Similarly, Leyline of Sanctity is very strong against Jund, if somewhat inconsistent. It doesn't impact the board, but it leaves Jund's main disruption useless. Discard has no target, Liliana can't downtick, and suddenly Jund can't meaningfully interact. Unable to do that, Jund must act as a straightforward beat down deck with removal and while Tarmogoyf's a legendary card, it can't do everything on its own.

Counterboard

The final option is to plan ahead and anticipate Jund. Jund's a very well known deck at this point. Players should know their own decks and where they're weak. Therefore, they should know what cards Jund is going to have and how Jund will sideboard in the matchup, and subsequently how to correctly counterboard. Even in bad matchups, knowing how Jund will attack and preparing against that attack can tip the scales.

For example, playing Humans against Jund, I know that post-board Jund will have more cheap removal and more importantly Plague Engineer, but at this point sweepers are very rare. So I will take out my very easily Wrenned-to-death Thalias and Phantasmal Images in favor of more robust creatures and Dismembers. The plan: endure Jund's removal, build a board even under Engineer, and win through Jund's attack.

The fact that my example Jund list runs Pillage in its sideboard demonstrates the power of counterboarding. Mono-Green Tron and Amulet Titan are very hard matchups for Jund, and so Jund has always sidboarded heavily against them. Jund's typical strategy was to run Fulminator Mage and recur it with Kolaghan's Command, backed up with Alpine Moon or Damping Sphere. Tron and Titan were running Veil of Summer because it's an insane card against counterspells and Jund's discard. However, big mana figured out that Veil is a much bigger blowout against Fulminator Mage, and starting crafting their gameplan accordingly. This very successful counterboard and strategic adaptation has forced Jund to abandon the old plan and move towards Pillage to get around Veil.

To Jund or Not To Jund

Jund is a fixture in Modern, so it's time for players to actually understand how the deck works. As it is very hard to overcome Jund with tempo, it is critical to go for the value. Swamping Jund with more cards is great if the option is available, but any kind of card advantage works. Don't try and beat Jund at its own game; Jund's too good at that game. Instead, make the plan work against Jund.

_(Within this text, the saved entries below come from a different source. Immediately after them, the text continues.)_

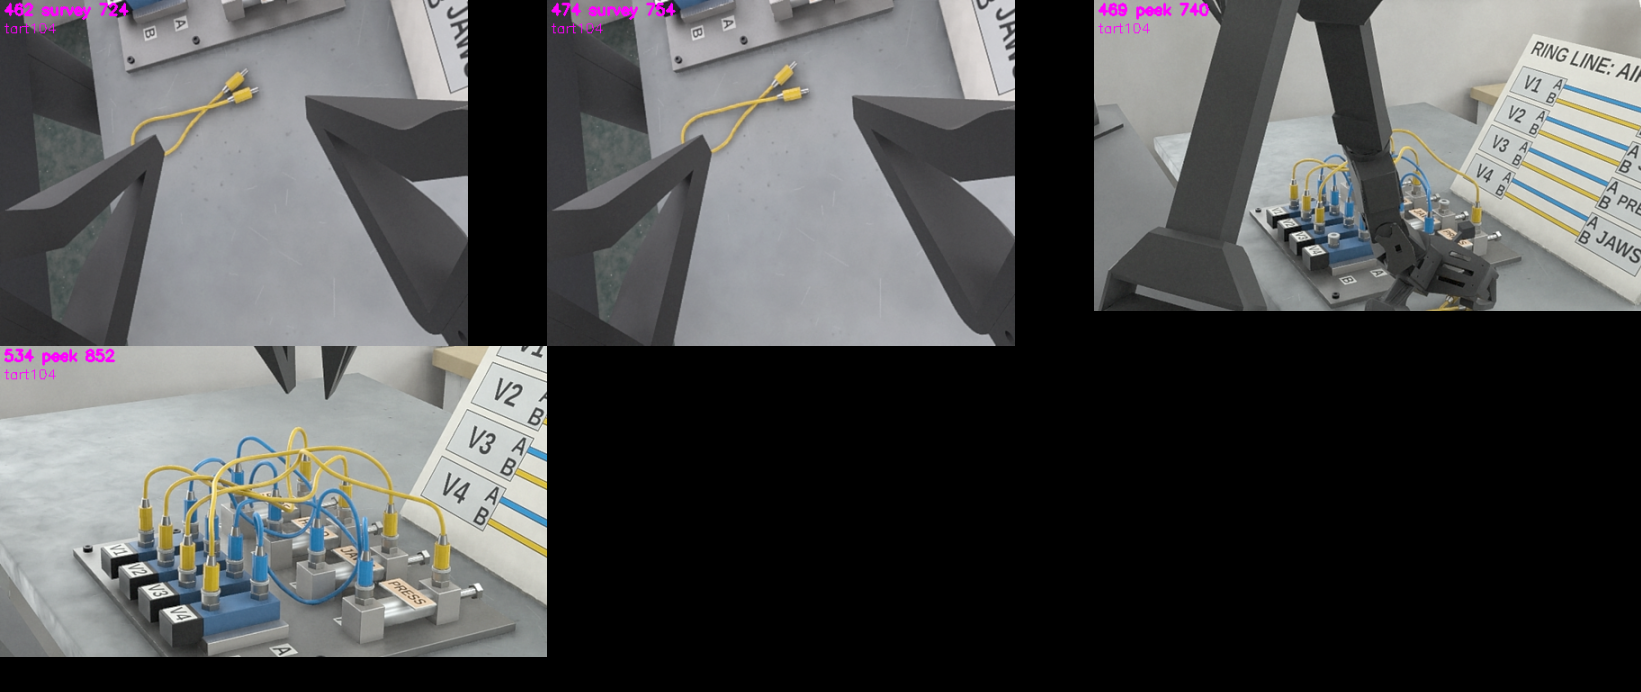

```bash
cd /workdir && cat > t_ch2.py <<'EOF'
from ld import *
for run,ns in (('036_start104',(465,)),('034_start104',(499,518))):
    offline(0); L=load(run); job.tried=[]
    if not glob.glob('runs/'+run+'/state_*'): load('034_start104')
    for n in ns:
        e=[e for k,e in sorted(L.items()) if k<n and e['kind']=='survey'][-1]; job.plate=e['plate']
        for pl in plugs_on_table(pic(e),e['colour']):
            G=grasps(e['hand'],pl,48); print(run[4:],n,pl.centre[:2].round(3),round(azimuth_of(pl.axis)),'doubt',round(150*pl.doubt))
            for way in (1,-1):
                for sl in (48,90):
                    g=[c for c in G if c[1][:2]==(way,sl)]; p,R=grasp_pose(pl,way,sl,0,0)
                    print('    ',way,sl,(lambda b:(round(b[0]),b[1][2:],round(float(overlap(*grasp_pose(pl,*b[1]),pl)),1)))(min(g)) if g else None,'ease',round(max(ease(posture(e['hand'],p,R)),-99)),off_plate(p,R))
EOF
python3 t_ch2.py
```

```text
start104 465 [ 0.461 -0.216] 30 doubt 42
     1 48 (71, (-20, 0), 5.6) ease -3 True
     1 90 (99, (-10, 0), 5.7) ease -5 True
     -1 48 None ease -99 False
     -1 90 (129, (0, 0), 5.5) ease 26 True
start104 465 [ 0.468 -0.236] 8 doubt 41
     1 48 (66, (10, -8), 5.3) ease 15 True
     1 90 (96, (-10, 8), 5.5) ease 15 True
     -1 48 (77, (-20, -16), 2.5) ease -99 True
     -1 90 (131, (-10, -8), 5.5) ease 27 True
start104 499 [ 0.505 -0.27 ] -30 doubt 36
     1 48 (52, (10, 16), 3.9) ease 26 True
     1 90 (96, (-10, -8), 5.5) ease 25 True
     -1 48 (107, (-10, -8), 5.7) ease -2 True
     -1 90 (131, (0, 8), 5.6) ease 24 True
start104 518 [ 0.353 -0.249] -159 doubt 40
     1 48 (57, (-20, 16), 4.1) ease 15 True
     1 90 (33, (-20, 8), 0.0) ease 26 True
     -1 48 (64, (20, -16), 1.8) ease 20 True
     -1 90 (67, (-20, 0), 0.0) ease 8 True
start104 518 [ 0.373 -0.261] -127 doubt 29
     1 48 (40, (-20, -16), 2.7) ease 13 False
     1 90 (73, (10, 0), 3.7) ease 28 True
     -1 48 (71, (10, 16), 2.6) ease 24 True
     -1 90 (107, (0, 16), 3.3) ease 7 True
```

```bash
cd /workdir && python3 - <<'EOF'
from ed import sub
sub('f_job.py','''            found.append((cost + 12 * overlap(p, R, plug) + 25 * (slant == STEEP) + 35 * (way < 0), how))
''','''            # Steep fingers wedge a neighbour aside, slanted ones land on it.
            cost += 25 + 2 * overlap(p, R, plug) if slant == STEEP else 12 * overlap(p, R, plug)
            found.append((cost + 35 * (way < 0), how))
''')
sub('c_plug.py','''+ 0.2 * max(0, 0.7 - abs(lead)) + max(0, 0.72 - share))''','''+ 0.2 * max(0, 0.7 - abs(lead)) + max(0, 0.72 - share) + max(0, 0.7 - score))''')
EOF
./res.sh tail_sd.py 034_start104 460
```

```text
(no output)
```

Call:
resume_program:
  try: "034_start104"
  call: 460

2 thoughts on “Fighting Jund: A Beginner’s Guide

  1. So you’re telling me that Kira and Master of Waves are decent again. I’m picking up what you’re laying down….Fish for life.

    On a tangentially related tribal note, Unsettled Mariner in conjunction with consistent pressure and a some interaction in the form of counters or removal have really been a great play for tribal decks like ours to go. I’ve always thought that New Jund (sans Dark Confidant) tends to stumble badly if players counter or remove a timely spell. Your article confirmed that belief for me. So if we set the targets of Meddling Mage, Spell Quellers, and Deprive to Plague Engineer and stomp the gas pedal we can certainly hold our own. Just watch out for the old school Damnation. Also, how do you treat Aether Vial in games two and three? Traditional wisdom has always held that Vials should come out, but with the increased pace of Jund thanks to Kroxa should we be leaving them (or one) in?

    Here’s to all the Plague Engineers in the world suddenly getting lost.
    Cheers.

    1. I mean, my plan against Jund when I was a fisherman was to land as many Adepts and Spreading Seas as possible, then use Kira and Master to close. So yeah, I guess.
      These days, Mariner is so much better curvewise (and it’s stackable) that it’s my plan when I’m on Spirits. I was also always a lot more worried about discard than removal running Spirits for the reasons you mention.
      As for Vial, it depends. For Spirits it’s a card you shave (though leave in 1 on the draw, 2 on the play) but Humans I leave them all in. Partially that’s because of mana considerations, but it’s also because Humans needs every opportunity to just get value, and sometimes you get lucky Vialing in something to save a Lieutenant or Champion from Wrenn or Bolt. Also, I run Charming Prince and Vial’s the only way to really use the flicker ability.